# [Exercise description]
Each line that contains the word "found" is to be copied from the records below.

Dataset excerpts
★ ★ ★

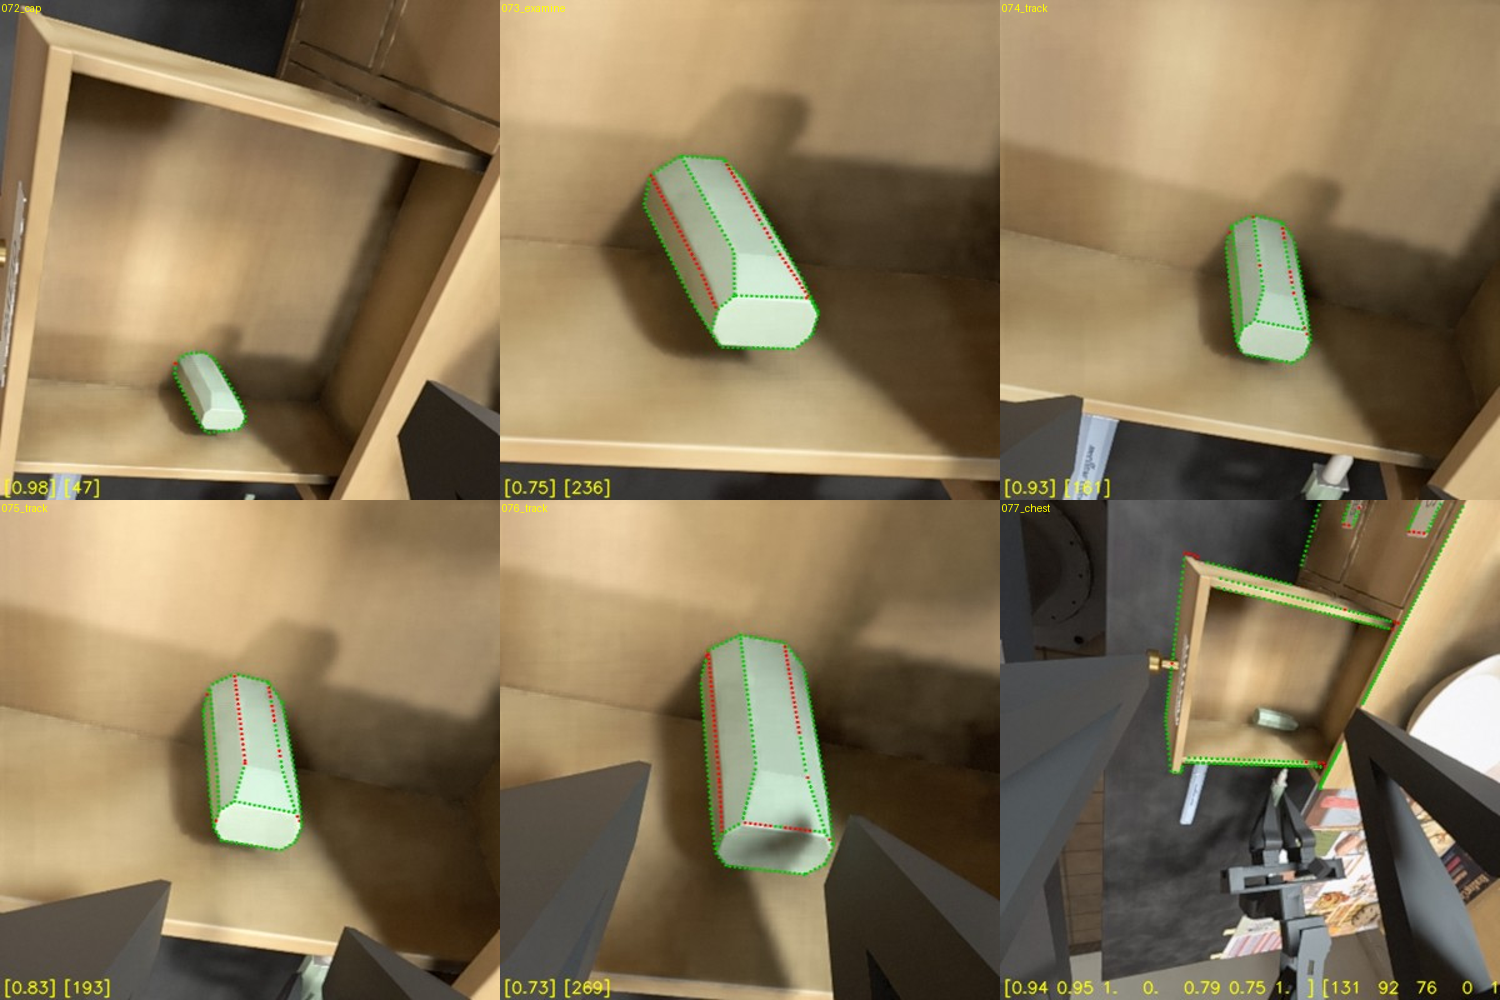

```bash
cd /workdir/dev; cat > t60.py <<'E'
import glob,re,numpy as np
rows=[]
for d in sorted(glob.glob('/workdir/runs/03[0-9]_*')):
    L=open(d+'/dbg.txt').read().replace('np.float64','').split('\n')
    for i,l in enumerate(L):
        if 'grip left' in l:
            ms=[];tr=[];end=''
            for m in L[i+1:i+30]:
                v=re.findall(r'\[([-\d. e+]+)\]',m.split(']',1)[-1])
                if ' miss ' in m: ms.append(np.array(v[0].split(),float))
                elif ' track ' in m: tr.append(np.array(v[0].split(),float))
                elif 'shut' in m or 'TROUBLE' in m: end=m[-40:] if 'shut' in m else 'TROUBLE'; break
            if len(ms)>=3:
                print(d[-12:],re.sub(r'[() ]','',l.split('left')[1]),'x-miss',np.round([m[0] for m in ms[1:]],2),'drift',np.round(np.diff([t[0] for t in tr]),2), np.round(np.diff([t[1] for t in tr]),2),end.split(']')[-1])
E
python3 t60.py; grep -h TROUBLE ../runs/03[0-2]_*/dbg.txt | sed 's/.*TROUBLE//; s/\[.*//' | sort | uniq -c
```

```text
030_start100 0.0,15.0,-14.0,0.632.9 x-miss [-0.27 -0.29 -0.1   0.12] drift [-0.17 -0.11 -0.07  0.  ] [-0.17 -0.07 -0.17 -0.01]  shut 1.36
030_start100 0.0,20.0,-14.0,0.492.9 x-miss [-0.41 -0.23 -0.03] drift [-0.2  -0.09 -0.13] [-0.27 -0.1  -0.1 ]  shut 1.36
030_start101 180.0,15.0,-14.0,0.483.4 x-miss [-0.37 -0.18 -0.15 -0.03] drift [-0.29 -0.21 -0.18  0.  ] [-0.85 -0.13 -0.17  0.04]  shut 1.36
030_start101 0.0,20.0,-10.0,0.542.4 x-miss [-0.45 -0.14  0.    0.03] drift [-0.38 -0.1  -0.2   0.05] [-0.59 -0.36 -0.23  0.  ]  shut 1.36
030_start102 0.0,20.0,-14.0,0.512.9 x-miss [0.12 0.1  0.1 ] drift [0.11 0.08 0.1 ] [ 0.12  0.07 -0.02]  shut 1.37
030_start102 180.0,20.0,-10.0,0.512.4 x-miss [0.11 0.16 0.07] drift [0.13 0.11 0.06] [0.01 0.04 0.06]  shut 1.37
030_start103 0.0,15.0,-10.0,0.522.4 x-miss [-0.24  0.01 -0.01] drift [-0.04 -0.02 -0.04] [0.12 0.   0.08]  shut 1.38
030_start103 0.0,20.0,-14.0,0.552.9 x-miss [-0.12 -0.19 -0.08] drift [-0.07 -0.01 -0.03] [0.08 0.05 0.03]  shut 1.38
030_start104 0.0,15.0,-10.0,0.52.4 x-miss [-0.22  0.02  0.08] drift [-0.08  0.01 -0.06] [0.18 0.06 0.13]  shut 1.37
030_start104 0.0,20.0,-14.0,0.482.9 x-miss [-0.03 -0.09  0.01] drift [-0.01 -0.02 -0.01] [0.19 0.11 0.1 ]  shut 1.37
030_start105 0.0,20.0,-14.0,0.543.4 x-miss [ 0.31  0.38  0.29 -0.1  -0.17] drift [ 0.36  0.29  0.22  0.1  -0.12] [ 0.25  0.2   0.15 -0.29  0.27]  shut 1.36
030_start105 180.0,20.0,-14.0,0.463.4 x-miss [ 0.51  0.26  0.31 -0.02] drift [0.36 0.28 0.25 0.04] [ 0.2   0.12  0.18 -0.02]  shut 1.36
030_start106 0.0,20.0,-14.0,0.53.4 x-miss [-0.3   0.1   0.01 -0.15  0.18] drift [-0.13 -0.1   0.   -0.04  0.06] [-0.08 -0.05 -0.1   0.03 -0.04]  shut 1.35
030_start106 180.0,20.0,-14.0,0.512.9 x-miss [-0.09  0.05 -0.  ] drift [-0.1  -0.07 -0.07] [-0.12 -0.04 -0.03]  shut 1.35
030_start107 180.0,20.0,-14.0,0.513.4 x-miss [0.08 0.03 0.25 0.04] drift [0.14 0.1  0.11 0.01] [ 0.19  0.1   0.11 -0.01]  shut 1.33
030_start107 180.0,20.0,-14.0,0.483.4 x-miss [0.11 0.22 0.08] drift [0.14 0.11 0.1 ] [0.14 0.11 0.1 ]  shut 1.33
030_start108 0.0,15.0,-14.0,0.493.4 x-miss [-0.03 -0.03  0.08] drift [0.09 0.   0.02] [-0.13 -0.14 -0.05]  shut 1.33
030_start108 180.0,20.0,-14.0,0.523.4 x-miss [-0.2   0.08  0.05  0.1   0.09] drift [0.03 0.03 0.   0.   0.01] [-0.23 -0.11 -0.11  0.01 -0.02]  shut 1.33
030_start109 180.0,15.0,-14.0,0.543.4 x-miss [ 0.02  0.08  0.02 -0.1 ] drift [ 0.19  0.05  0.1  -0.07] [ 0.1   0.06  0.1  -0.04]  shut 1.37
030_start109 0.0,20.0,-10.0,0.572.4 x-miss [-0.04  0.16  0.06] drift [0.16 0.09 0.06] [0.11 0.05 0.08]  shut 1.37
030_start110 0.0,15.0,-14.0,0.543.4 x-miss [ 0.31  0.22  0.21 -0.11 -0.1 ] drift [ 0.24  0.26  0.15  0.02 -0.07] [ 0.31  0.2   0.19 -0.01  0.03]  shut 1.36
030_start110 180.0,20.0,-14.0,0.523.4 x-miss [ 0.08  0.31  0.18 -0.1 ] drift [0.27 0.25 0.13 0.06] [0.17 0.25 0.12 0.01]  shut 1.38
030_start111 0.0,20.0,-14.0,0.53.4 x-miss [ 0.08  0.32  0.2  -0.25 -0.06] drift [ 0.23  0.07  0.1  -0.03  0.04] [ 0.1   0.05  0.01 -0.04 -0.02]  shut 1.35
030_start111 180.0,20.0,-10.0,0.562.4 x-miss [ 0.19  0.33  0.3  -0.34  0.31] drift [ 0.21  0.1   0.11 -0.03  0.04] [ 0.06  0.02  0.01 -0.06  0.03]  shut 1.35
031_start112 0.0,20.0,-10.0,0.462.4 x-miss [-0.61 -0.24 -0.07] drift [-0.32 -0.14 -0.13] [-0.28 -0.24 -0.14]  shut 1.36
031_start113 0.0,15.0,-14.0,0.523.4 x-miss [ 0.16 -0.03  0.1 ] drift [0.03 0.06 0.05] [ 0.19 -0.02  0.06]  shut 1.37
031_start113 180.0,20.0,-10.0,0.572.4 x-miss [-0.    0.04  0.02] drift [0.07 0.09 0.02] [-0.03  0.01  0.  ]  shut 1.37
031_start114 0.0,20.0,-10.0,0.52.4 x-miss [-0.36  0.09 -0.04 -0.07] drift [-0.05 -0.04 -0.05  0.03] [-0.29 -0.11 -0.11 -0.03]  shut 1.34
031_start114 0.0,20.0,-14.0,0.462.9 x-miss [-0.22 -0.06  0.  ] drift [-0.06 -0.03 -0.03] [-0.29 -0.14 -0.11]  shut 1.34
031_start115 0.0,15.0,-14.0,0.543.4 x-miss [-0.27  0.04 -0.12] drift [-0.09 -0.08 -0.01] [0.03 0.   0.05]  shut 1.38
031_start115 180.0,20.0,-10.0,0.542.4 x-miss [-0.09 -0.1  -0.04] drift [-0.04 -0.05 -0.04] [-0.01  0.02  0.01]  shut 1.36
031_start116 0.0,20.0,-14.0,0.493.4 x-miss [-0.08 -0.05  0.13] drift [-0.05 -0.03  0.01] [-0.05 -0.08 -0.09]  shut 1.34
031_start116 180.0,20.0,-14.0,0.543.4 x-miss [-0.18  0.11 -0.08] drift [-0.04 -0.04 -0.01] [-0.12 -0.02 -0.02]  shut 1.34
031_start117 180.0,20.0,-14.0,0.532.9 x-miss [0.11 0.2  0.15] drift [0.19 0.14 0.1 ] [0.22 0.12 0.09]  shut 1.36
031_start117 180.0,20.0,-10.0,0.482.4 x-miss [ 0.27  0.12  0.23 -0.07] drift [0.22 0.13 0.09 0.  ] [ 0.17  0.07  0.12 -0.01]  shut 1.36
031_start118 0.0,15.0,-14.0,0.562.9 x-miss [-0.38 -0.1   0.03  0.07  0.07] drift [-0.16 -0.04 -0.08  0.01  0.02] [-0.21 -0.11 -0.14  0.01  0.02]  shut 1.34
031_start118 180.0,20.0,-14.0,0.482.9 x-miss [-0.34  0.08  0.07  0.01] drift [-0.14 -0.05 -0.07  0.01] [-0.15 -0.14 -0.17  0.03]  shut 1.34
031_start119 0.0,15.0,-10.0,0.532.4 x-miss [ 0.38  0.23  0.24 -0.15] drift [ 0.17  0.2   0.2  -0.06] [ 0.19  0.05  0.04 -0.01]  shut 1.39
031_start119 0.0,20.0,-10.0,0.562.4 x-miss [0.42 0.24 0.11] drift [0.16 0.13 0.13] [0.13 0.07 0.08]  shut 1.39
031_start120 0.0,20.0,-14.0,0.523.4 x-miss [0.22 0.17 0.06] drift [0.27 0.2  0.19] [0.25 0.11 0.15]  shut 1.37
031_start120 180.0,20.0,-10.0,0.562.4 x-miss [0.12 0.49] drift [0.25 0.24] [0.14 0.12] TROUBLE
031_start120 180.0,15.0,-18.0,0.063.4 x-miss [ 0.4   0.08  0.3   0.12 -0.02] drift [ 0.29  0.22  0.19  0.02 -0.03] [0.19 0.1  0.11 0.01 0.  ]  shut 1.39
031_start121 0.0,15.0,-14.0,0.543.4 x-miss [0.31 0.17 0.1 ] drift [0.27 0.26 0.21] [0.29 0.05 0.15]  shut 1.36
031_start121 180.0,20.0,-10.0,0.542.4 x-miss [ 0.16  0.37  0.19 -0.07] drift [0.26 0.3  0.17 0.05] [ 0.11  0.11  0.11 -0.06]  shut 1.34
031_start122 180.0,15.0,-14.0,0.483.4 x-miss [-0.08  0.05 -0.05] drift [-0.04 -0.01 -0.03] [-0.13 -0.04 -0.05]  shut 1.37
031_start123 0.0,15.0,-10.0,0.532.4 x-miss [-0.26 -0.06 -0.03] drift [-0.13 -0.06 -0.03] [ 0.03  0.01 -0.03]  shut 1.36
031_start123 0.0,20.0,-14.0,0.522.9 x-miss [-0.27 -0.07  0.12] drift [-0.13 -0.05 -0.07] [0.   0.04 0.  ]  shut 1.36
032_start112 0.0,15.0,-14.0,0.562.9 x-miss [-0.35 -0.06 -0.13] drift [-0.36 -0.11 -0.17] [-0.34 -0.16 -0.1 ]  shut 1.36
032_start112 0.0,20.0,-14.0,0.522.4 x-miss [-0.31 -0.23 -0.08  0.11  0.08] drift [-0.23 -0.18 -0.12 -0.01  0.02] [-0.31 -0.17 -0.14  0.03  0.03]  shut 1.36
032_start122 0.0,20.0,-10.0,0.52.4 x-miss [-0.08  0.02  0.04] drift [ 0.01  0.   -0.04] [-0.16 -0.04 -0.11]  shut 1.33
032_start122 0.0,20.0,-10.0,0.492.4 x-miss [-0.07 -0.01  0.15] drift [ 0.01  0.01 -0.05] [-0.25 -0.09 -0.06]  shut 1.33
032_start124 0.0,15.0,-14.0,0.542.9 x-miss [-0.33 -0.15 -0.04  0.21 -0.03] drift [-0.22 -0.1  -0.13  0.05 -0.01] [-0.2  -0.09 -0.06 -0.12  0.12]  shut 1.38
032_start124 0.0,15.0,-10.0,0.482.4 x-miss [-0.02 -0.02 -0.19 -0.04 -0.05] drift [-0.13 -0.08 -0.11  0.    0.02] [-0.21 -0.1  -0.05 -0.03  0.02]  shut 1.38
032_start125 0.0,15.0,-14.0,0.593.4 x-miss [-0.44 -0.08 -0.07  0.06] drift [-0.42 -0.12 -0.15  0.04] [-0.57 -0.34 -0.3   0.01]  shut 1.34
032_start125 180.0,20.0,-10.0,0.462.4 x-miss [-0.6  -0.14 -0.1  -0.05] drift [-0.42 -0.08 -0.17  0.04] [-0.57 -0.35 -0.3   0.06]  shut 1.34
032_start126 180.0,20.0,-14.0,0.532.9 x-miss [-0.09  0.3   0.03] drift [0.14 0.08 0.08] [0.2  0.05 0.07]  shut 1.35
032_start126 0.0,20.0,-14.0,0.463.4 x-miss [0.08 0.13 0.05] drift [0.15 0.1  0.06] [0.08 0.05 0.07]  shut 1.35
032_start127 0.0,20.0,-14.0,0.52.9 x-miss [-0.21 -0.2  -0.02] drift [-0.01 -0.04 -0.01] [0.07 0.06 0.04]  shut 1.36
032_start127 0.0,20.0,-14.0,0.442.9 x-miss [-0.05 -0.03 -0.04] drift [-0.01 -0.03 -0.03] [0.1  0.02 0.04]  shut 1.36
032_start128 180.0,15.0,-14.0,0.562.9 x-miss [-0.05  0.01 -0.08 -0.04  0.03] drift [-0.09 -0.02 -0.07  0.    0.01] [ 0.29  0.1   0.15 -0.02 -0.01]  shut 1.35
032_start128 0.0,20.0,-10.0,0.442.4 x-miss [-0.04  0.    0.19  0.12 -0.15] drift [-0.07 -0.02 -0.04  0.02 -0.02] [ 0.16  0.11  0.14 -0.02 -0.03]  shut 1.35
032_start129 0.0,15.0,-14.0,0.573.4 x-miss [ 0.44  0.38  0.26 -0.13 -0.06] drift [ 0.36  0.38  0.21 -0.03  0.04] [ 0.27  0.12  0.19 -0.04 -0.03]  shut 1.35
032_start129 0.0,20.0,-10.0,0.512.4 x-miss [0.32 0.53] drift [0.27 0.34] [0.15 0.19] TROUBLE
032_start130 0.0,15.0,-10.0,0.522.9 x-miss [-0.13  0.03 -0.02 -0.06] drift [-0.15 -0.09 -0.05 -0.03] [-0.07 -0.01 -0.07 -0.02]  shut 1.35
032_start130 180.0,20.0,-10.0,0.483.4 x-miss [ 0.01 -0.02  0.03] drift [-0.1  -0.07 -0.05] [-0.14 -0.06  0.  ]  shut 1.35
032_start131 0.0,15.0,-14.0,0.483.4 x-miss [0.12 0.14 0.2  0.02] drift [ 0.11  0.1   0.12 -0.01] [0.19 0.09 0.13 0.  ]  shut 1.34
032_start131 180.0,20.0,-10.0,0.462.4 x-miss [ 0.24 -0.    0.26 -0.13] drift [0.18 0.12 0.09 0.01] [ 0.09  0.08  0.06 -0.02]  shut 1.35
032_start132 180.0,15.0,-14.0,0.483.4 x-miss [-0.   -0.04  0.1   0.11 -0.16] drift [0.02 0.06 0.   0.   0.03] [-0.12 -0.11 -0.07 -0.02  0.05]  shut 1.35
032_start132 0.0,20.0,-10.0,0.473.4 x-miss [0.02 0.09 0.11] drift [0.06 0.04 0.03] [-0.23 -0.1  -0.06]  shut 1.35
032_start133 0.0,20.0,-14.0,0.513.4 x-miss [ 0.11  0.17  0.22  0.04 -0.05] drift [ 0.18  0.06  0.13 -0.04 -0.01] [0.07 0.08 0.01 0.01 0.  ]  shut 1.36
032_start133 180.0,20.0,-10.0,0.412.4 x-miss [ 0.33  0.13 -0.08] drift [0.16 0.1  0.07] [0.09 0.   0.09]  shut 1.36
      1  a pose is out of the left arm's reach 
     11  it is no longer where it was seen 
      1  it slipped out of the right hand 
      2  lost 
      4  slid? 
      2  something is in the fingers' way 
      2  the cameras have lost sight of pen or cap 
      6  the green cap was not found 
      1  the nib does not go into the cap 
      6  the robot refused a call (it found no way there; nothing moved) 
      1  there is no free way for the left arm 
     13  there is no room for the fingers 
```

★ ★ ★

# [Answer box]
      6  the green cap was not found 
      6  the robot refused a call (it found no way there; nothing moved) 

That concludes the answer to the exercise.